DECIDE, par sept voix "pour" et neuf voix "contre" (A. LAFFUT, V. NOLLEVAUX, W. DERO, C. BAIJOT, A. MAHIN, V. ARNOULD, C. GOUBERT, D. JAVAUX et E. PLENNEVAUX) :

 

de ne pas donner suite à la proposition du groupe “Vision d'Avenir”.

 

DECIDE, par treize voix "pour", deux voix "contre" (S. ARNOULD, S. BOSSART) et une abstention (C. DUCHENE) :

 

d'ajouter au procès-verbal du Conseil communal la réponse du Collège libellée comme suit : 

 

"Nous souhaitons tout d’abord reconnaître pleinement le rôle important joué par la Province de Luxembourg au fil des années, ainsi que la qualité du travail réalisé par ses services et ses agents. Leur engagement au service des communes et des citoyens mérite d’être salué.

Cela étant dit, nous ne pouvons soutenir la délibération qui nous est proposée aujourd’hui, et ce pour plusieurs raisons.

Tout d’abord, la Déclaration de Politique Régionale prévoit clairement une réforme des provinces.  L’objectif est de transférer leurs compétences vers les niveaux de pouvoir les plus pertinents : les communes, la Région wallonne, la Fédération Wallonie-Bruxelles, les intercommunales ou d’autres structures.

Cette orientation est portée par la majorité régionale MR – Les Engagés, à laquelle appartient le Ministre à l’origine de cette démarche.  Dès lors, il est pour le moins interpellant de constater que la position défendue ici va à contre-courant de cette orientation… alors même qu’elle émane d’un ministre de votre propre groupe politique.

Ensuite, il faut rappeler que depuis le courrier du Ministre, plusieurs mois se sont écoulés.
Et, entre-temps, les modalités initialement envisagées ont déjà évolué.
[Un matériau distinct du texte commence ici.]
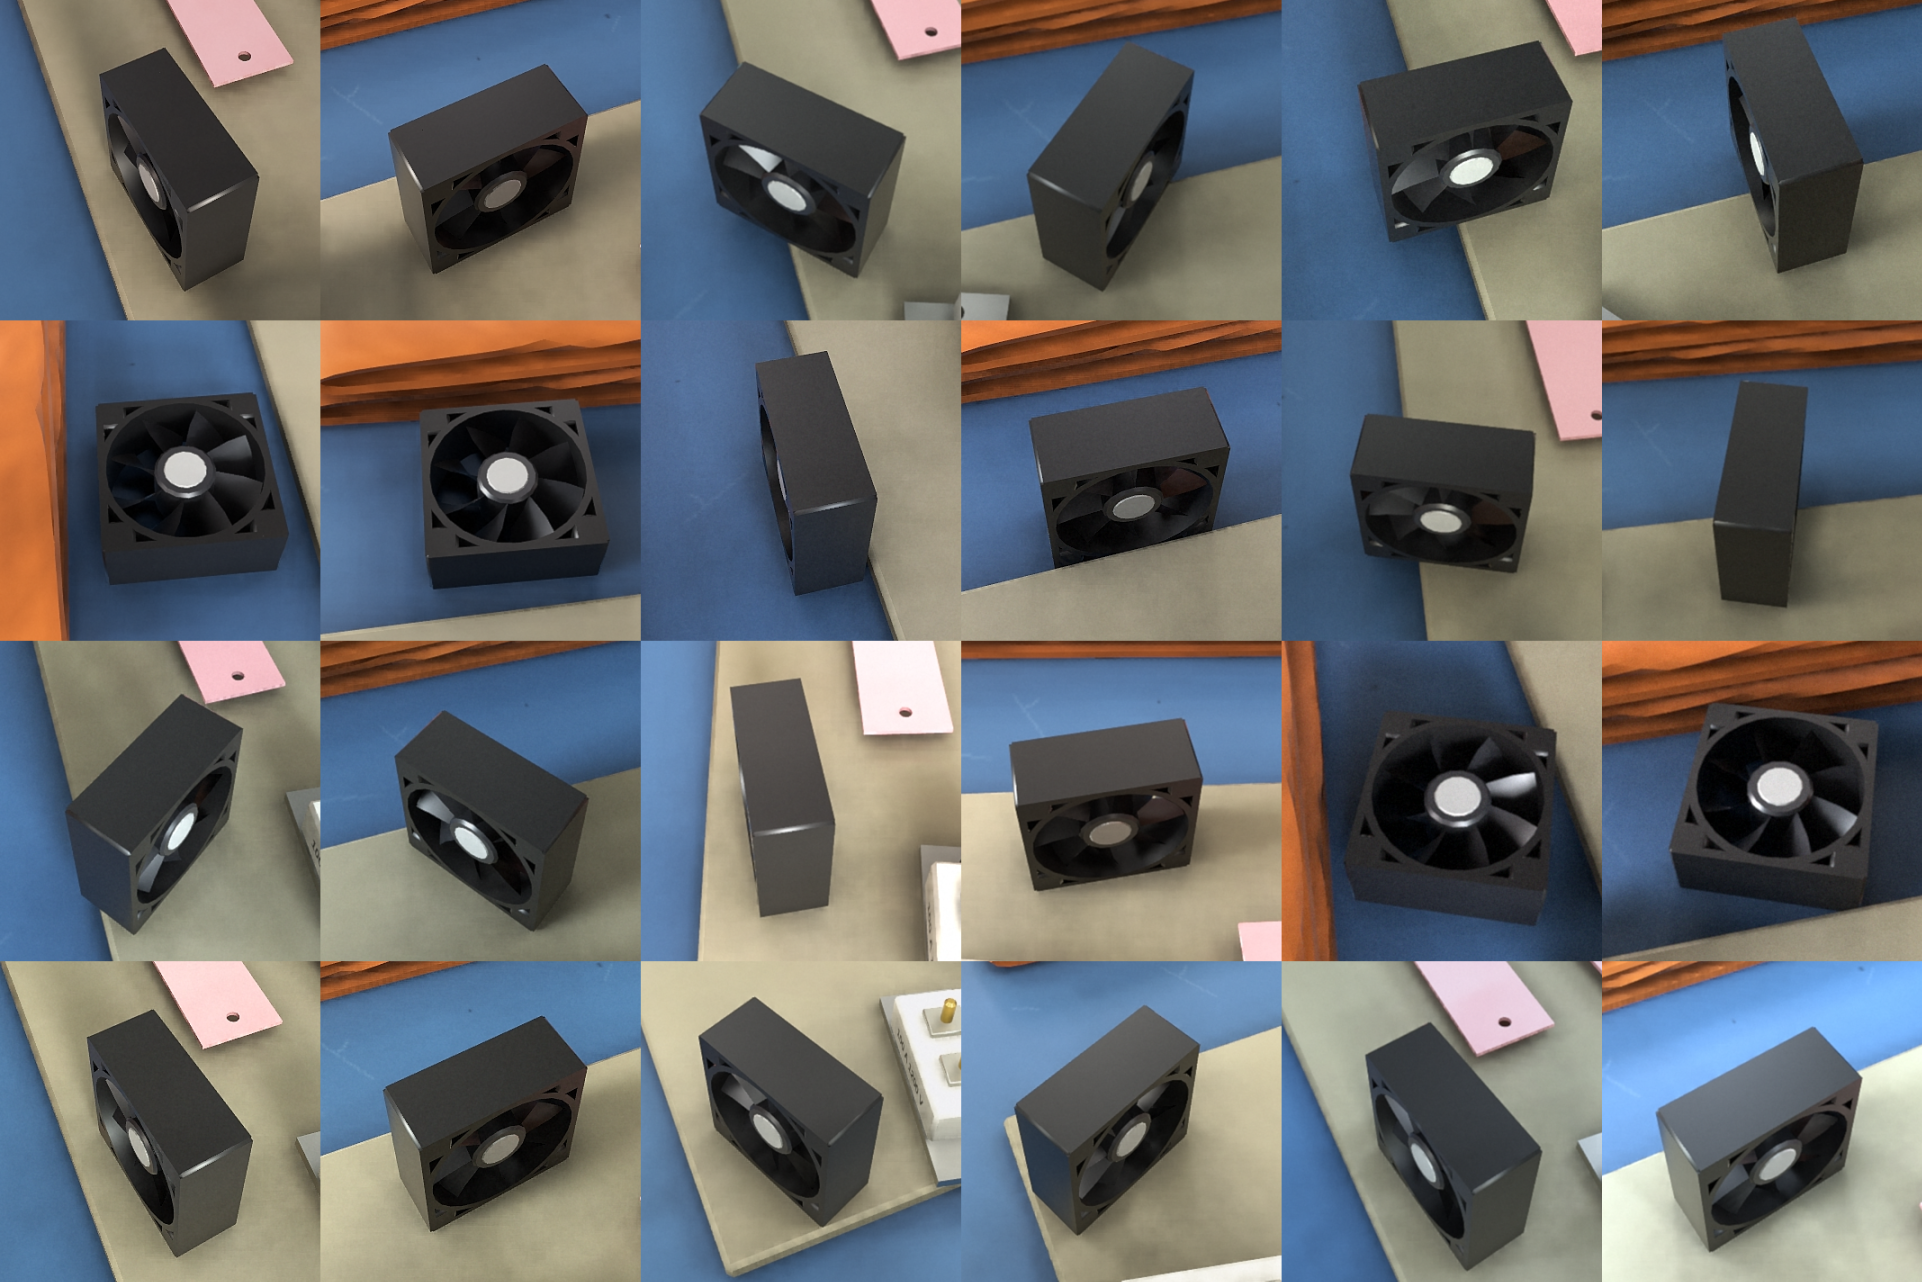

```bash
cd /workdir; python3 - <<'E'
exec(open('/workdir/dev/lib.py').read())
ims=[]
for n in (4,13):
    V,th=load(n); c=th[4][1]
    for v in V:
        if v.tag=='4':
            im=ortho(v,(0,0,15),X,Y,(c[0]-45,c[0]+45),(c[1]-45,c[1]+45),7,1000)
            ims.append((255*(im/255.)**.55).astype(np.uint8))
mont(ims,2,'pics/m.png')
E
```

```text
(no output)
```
L’idée d’une gestion résiduelle par une assemblée de bourgmestres ne semble d’ailleurs plus constituer une piste réaliste aujourd’hui.

L’orientation actuelle s’inscrit davantage dans une logique de clarification et d’efficacité : permettre à chaque niveau de pouvoir d’identifier les compétences qu’il souhaite exercer, en faisant ses propres choix.

La volonté de réforme est donc bien réelle, même si sa mise en œuvre prendra du temps.

Dans ce contexte encore évolutif, il ne nous paraît ni opportun ni pertinent d’adopter, à ce stade, une position figée sur le rôle futur de l’institution provinciale — d’autant plus lorsqu’elle va à l’encontre des orientations régionales en cours.

Une chose, en revanche, est certaine : si cette réforme se concrétise, nous serons particulièrement attentifs à ce qu’elle s’accompagne du transfert des moyens humains et financiers nécessaires. C’est une condition indispensable pour garantir la continuité et la qualité des services, dans l’intérêt des citoyens, des travailleurs concernés et de notre territoire".